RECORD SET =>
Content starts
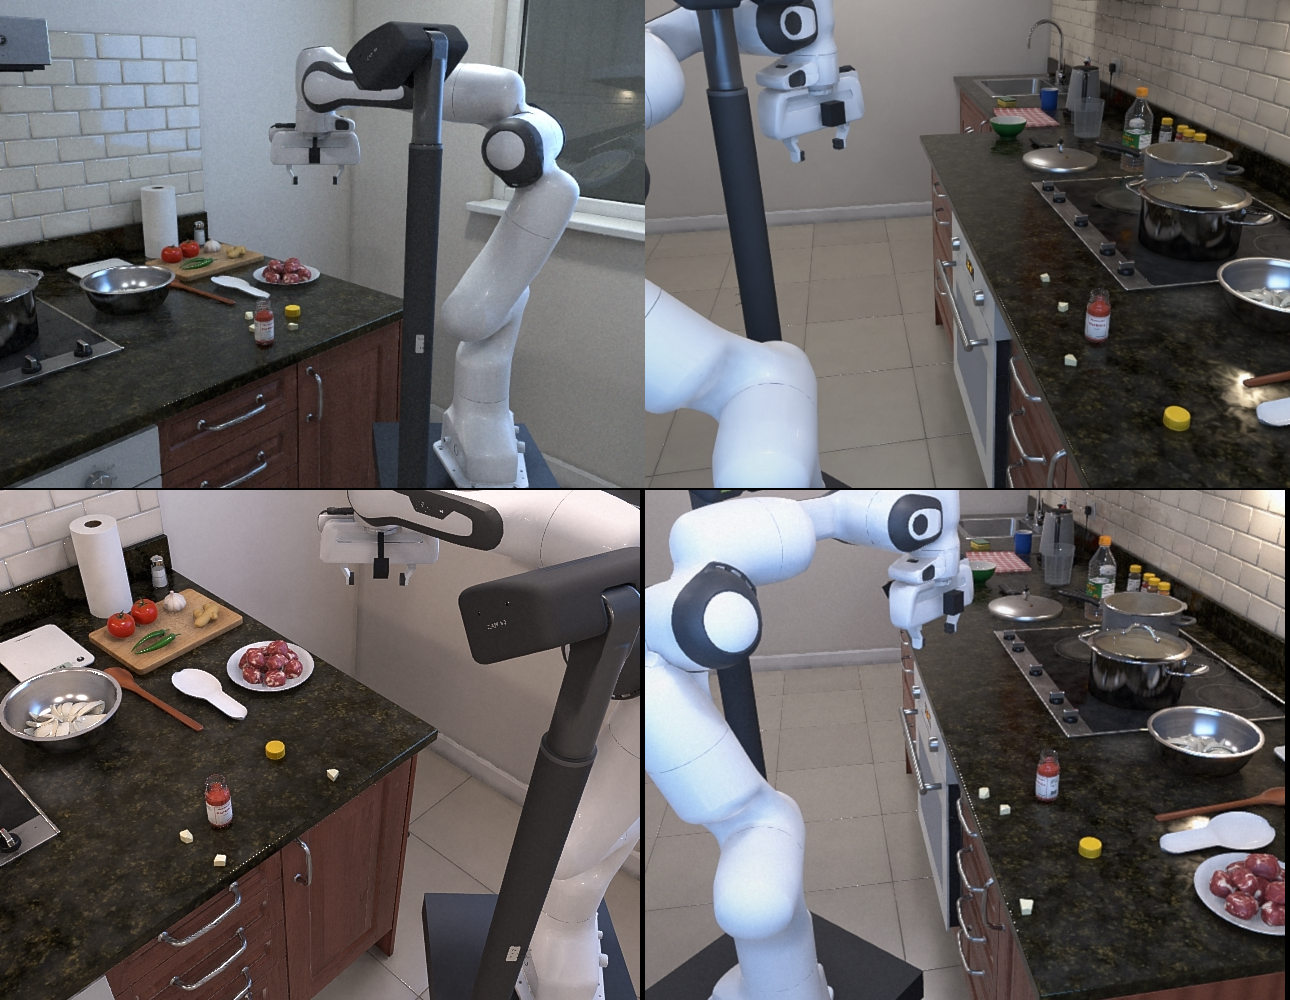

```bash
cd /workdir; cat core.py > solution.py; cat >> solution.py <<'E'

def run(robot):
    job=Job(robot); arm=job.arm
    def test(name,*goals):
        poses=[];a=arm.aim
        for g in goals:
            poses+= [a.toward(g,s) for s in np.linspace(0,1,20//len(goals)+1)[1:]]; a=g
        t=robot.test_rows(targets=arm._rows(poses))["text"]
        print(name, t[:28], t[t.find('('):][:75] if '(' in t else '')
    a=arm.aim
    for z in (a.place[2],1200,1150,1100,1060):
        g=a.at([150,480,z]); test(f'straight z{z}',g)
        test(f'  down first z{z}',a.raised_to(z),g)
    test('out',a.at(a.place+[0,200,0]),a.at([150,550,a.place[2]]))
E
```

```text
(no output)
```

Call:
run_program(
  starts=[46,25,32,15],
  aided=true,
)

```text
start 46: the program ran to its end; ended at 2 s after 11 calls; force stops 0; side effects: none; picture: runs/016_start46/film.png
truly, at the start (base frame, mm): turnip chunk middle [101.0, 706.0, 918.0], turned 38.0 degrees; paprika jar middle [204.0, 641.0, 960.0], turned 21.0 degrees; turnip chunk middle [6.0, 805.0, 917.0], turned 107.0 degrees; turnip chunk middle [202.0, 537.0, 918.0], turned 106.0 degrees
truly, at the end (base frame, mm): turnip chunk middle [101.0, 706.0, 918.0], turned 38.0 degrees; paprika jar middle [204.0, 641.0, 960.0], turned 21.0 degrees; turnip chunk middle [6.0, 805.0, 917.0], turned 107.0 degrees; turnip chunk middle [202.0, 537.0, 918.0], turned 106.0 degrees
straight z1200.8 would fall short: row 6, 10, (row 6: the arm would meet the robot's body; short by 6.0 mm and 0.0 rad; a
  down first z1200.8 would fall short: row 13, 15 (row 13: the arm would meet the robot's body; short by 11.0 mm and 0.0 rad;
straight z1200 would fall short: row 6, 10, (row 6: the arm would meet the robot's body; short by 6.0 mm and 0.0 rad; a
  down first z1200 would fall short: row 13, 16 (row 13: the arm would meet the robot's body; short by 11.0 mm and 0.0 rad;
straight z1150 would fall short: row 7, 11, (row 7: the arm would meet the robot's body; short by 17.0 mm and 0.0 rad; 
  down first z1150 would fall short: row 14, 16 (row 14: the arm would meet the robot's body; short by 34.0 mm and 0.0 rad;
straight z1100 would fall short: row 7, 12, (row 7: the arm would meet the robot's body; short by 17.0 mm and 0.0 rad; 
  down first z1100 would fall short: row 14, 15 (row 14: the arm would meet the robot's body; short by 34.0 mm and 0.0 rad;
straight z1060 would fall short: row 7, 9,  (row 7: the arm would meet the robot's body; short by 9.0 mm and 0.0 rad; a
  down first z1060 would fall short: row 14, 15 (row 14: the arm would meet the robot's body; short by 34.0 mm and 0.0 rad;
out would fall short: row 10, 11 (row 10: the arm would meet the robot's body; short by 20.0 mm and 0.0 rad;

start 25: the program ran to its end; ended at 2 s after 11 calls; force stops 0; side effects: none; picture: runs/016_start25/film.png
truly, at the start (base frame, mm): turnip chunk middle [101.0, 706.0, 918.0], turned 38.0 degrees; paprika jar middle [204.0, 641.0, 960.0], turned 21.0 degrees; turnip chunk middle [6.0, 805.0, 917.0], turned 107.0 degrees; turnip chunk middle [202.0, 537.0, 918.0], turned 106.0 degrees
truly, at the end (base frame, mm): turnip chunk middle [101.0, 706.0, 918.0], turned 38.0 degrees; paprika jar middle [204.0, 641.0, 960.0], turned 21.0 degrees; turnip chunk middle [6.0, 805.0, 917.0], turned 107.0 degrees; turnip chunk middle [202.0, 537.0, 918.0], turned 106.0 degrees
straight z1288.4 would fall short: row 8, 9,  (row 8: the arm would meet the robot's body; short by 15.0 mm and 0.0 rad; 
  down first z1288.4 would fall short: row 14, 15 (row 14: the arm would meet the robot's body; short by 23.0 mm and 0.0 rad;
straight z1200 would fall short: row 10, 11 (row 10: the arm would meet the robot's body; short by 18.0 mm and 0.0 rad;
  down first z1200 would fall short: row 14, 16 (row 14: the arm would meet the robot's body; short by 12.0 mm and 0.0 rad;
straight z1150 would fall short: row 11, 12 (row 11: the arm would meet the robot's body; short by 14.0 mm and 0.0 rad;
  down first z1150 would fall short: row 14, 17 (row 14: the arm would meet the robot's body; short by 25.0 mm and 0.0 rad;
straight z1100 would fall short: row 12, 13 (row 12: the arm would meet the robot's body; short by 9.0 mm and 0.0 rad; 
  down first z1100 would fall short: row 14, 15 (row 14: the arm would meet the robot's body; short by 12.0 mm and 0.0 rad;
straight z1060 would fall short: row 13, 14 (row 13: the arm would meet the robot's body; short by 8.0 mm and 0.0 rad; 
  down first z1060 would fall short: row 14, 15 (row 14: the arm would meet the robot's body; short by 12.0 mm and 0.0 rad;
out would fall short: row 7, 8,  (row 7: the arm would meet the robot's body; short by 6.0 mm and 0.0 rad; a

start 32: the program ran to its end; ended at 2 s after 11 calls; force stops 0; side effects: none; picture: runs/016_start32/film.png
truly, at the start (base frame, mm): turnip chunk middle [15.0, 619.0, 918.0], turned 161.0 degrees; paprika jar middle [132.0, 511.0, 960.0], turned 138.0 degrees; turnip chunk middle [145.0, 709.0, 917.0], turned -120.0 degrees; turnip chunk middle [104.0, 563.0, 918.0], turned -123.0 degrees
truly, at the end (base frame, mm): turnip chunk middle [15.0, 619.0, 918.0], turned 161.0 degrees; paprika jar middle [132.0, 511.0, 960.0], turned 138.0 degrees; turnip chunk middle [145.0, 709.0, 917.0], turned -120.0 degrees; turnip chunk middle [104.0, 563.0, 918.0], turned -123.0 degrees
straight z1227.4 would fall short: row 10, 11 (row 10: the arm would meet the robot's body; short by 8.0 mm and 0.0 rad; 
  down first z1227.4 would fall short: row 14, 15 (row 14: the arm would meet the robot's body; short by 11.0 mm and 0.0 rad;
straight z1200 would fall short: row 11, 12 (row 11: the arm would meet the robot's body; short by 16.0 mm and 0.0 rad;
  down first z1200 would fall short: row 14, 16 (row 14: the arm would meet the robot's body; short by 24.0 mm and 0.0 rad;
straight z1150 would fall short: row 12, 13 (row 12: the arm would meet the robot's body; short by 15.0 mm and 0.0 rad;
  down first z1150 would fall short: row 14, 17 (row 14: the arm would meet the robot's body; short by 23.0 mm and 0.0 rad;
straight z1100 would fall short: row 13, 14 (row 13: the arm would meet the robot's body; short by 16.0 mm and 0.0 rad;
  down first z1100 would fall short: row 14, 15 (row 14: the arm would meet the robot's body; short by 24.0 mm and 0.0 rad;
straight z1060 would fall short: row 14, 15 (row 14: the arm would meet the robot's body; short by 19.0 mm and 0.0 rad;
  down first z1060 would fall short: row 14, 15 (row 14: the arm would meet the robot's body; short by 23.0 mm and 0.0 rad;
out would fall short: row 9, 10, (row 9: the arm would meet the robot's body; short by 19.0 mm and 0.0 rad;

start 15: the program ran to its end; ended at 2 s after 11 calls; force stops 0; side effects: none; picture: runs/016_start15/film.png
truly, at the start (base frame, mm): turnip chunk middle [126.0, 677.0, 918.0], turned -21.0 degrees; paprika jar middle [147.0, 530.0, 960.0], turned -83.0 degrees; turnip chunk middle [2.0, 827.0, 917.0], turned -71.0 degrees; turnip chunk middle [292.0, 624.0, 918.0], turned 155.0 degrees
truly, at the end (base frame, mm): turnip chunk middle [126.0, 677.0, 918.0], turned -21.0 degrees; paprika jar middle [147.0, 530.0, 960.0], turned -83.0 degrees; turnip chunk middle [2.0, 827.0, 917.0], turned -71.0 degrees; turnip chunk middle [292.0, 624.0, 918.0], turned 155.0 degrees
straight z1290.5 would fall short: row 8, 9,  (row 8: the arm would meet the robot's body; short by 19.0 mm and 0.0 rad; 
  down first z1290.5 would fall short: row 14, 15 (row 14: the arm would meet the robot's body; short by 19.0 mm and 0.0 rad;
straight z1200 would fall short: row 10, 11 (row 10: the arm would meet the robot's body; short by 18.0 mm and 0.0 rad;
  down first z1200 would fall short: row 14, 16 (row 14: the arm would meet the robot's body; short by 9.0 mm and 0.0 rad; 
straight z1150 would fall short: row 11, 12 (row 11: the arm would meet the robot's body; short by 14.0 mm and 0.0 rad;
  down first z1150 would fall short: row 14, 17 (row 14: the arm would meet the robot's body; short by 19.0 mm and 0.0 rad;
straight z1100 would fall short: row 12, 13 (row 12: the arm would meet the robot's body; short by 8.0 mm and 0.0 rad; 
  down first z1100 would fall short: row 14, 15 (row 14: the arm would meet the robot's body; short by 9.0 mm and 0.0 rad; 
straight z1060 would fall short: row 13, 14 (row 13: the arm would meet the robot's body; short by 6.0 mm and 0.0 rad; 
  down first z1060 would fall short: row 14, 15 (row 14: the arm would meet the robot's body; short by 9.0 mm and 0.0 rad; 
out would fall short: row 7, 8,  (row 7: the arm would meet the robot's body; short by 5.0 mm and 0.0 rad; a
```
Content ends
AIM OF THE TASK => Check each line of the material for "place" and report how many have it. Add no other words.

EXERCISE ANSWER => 2